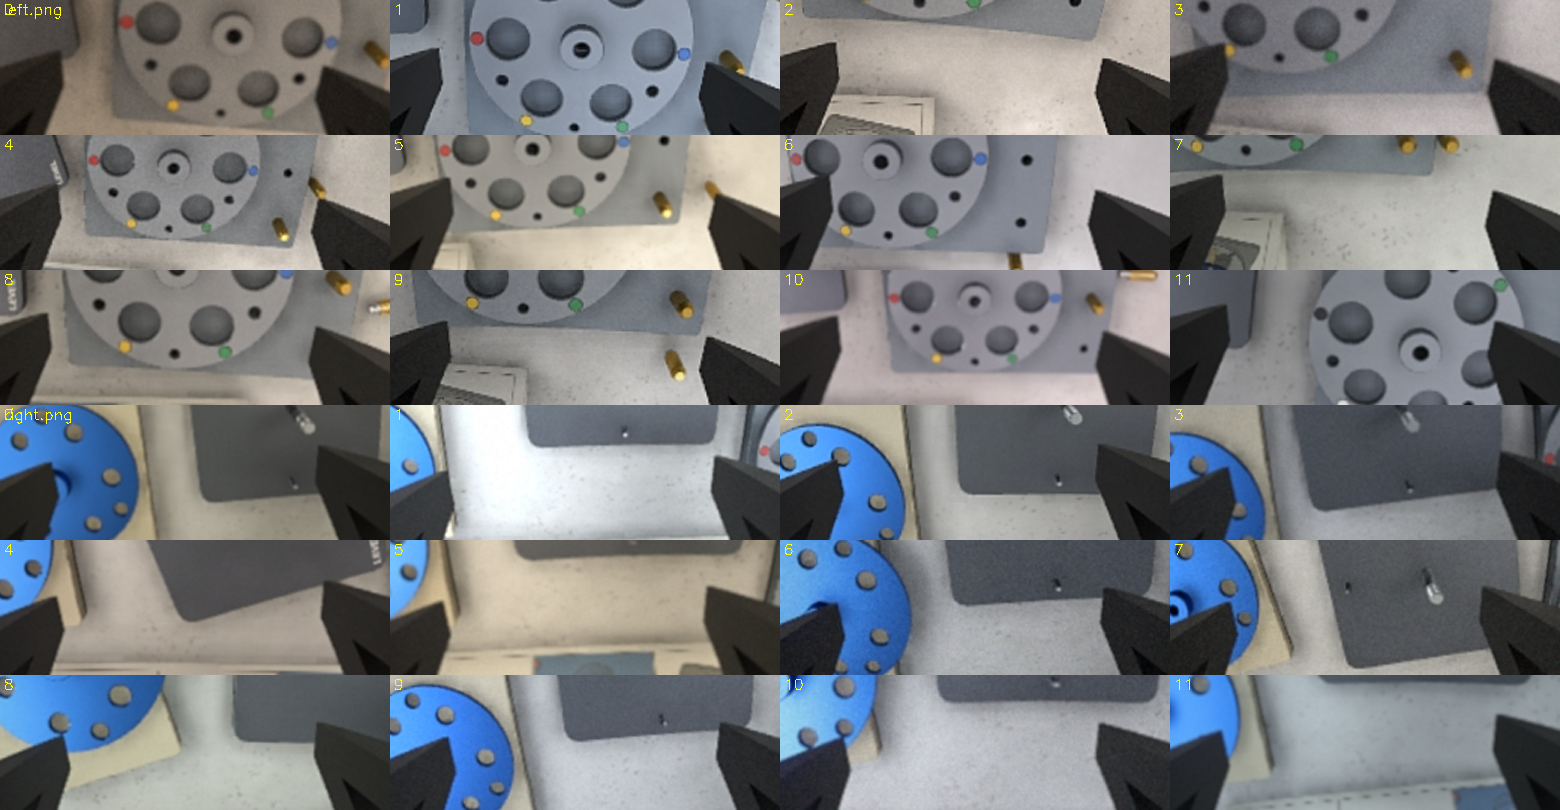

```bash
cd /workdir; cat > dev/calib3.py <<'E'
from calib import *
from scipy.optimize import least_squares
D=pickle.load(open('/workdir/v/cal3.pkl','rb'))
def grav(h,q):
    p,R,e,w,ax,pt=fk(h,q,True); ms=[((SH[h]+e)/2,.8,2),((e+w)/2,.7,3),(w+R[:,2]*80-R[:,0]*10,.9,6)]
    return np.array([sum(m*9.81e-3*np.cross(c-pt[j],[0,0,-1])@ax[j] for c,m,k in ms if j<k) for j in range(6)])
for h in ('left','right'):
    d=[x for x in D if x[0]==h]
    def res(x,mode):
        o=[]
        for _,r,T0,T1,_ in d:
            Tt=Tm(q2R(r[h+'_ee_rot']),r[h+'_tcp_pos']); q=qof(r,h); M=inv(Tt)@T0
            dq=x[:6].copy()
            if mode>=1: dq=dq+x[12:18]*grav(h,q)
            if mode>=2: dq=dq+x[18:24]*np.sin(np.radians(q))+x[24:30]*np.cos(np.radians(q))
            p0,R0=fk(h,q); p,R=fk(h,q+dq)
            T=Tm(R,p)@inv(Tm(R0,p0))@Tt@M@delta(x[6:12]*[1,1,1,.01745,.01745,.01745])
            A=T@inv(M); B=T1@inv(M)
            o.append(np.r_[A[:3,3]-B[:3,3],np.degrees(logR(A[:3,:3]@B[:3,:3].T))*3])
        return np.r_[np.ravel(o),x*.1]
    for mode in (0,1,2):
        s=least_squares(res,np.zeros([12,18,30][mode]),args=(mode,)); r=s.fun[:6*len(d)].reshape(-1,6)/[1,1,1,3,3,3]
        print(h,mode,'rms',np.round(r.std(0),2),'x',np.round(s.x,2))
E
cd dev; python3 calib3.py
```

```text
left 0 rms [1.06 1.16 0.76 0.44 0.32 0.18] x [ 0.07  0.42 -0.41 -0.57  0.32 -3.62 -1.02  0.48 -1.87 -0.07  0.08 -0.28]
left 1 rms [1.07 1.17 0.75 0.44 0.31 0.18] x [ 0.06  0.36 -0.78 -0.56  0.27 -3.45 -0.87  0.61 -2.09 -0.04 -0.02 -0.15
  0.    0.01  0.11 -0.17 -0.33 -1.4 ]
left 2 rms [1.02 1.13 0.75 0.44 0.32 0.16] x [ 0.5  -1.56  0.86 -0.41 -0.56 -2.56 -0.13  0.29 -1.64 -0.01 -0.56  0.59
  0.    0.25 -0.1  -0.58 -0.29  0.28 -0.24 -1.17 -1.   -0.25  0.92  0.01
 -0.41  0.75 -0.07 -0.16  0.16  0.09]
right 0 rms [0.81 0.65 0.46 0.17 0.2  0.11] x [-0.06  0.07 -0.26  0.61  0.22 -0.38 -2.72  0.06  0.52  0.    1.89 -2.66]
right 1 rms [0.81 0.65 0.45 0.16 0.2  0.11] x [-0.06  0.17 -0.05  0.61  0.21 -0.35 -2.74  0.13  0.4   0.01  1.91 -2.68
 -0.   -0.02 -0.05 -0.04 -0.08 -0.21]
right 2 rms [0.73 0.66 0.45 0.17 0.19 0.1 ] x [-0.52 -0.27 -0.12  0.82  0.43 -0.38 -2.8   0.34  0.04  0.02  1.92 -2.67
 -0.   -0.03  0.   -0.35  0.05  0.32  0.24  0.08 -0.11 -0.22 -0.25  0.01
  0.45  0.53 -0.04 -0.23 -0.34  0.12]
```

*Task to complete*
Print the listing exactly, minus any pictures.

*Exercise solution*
```bash
cd /workdir; cat > dev/calib3.py <<'E'
from calib import *
from scipy.optimize import least_squares
D=pickle.load(open('/workdir/v/cal3.pkl','rb'))
def grav(h,q):
    p,R,e,w,ax,pt=fk(h,q,True); ms=[((SH[h]+e)/2,.8,2),((e+w)/2,.7,3),(w+R[:,2]*80-R[:,0]*10,.9,6)]
    return np.array([sum(m*9.81e-3*np.cross(c-pt[j],[0,0,-1])@ax[j] for c,m,k in ms if j<k) for j in range(6)])
for h in ('left','right'):
    d=[x for x in D if x[0]==h]
    def res(x,mode):
        o=[]
        for _,r,T0,T1,_ in d:
            Tt=Tm(q2R(r[h+'_ee_rot']),r[h+'_tcp_pos']); q=qof(r,h); M=inv(Tt)@T0
            dq=x[:6].copy()
            if mode>=1: dq=dq+x[12:18]*grav(h,q)
            if mode>=2: dq=dq+x[18:24]*np.sin(np.radians(q))+x[24:30]*np.cos(np.radians(q))
            p0,R0=fk(h,q); p,R=fk(h,q+dq)
            T=Tm(R,p)@inv(Tm(R0,p0))@Tt@M@delta(x[6:12]*[1,1,1,.01745,.01745,.01745])
            A=T@inv(M); B=T1@inv(M)
            o.append(np.r_[A[:3,3]-B[:3,3],np.degrees(logR(A[:3,:3]@B[:3,:3].T))*3])
        return np.r_[np.ravel(o),x*.1]
    for mode in (0,1,2):
        s=least_squares(res,np.zeros([12,18,30][mode]),args=(mode,)); r=s.fun[:6*len(d)].reshape(-1,6)/[1,1,1,3,3,3]
        print(h,mode,'rms',np.round(r.std(0),2),'x',np.round(s.x,2))
E
cd dev; python3 calib3.py
```

```text
left 0 rms [1.06 1.16 0.76 0.44 0.32 0.18] x [ 0.07  0.42 -0.41 -0.57  0.32 -3.62 -1.02  0.48 -1.87 -0.07  0.08 -0.28]
left 1 rms [1.07 1.17 0.75 0.44 0.31 0.18] x [ 0.06  0.36 -0.78 -0.56  0.27 -3.45 -0.87  0.61 -2.09 -0.04 -0.02 -0.15
  0.    0.01  0.11 -0.17 -0.33 -1.4 ]
left 2 rms [1.02 1.13 0.75 0.44 0.32 0.16] x [ 0.5  -1.56  0.86 -0.41 -0.56 -2.56 -0.13  0.29 -1.64 -0.01 -0.56  0.59
  0.    0.25 -0.1  -0.58 -0.29  0.28 -0.24 -1.17 -1.   -0.25  0.92  0.01
 -0.41  0.75 -0.07 -0.16  0.16  0.09]
right 0 rms [0.81 0.65 0.46 0.17 0.2  0.11] x [-0.06  0.07 -0.26  0.61  0.22 -0.38 -2.72  0.06  0.52  0.    1.89 -2.66]
right 1 rms [0.81 0.65 0.45 0.16 0.2  0.11] x [-0.06  0.17 -0.05  0.61  0.21 -0.35 -2.74  0.13  0.4   0.01  1.91 -2.68
 -0.   -0.02 -0.05 -0.04 -0.08 -0.21]
right 2 rms [0.73 0.66 0.45 0.17 0.19 0.1 ] x [-0.52 -0.27 -0.12  0.82  0.43 -0.38 -2.8   0.34  0.04  0.02  1.92 -2.67
 -0.   -0.03  0.   -0.35  0.05  0.32  0.24  0.08 -0.11 -0.22 -0.25  0.01
  0.45  0.53 -0.04 -0.23 -0.34  0.12]
```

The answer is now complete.